Background: Clinical detection of intrapartum hypoxic-ischemic encephalopathy (HIE) from electronic fetal monitoring signals is limited by subjective interpretations with low specificity. Automated classification techniques seek to address this. This study focuses on a fetal heart rate (FHR) signal representation for classification using scattering transform (ST). This nonlinear time-scale filtering using wavelets has attractive stability, time-invariance, and discriminative properties. The hyperparameter T, which controls ST lowpass-filter width before downsampling, determines the degree of time invariance of ST coefficients.

Aim: This study investigates the sensitivity of ST T value in a classifier for early detection of fetuses at risk of HIE during labour.

Method: Our data consisted of up to 12 hours of FHR from 418 healthy and 417 HIE neonates from KP hospitals. We applied ST with maximum wavelet scale J=11 to 20-min epochs of FHR and used the coefficients to train a 3-layer bidirectional long short-term memory to classify fetuses as either HIE or healthy. Using 10-fold cross-validation with 10 repetitions, the model with average specificity of 0.7 and highest average sensitivity for each fold was selected. We chose T by varying δJ from 1 (usual default) to J. At each epoch, we used Kruskal–Wallis' test to determine whether performance differences for T value pairs were significant.

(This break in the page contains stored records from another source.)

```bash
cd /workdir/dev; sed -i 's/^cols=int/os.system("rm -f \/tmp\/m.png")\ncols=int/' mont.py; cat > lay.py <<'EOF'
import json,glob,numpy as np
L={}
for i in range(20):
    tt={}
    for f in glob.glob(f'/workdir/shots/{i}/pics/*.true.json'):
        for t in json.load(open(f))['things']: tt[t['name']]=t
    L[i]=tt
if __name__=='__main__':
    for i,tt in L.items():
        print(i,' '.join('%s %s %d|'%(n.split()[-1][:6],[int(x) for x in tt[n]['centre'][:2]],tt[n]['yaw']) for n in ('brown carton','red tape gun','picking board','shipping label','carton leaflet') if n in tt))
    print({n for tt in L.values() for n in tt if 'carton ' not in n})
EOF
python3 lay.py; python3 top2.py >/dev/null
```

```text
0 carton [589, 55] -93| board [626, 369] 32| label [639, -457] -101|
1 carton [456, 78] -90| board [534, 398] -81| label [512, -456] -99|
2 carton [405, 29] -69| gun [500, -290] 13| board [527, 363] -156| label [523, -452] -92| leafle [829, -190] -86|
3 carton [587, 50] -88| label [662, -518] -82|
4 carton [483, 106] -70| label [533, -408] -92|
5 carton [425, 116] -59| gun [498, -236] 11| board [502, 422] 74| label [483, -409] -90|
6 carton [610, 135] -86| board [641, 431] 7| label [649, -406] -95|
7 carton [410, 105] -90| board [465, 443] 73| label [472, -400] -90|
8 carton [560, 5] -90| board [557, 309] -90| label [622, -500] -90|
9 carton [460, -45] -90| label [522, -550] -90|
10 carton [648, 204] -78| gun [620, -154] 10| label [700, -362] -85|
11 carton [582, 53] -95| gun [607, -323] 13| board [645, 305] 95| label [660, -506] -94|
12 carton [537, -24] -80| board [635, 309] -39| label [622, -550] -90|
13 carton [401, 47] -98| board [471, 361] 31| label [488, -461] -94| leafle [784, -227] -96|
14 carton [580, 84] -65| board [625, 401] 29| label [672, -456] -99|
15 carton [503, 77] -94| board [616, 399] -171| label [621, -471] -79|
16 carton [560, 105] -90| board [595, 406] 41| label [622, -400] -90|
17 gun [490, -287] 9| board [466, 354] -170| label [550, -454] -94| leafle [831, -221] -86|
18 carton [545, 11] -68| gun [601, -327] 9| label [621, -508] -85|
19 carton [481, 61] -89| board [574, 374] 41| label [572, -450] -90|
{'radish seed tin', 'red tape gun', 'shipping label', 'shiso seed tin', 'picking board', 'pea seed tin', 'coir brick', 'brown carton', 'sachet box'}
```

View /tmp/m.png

Results: Figure 1 shows test data AUROC median, 10th and 90th percentiles over time for T=64 and T=1024. The black asterisks indicate significant differences between distributions. AUROCs for T=16, 32 and 64 were not distinguishable, but higher T generates fewer ST coefficients, so is preferable. For T=64 and T=1024 there were significant differences as early as 10 hours before delivery.

Conclusion: This study demonstrates that adjusting ST T values to achieve higher time resolution produced better prediction. In future, we will conduct more hyper-parameter tuning and extend current analysis to larger imbalanced dataset.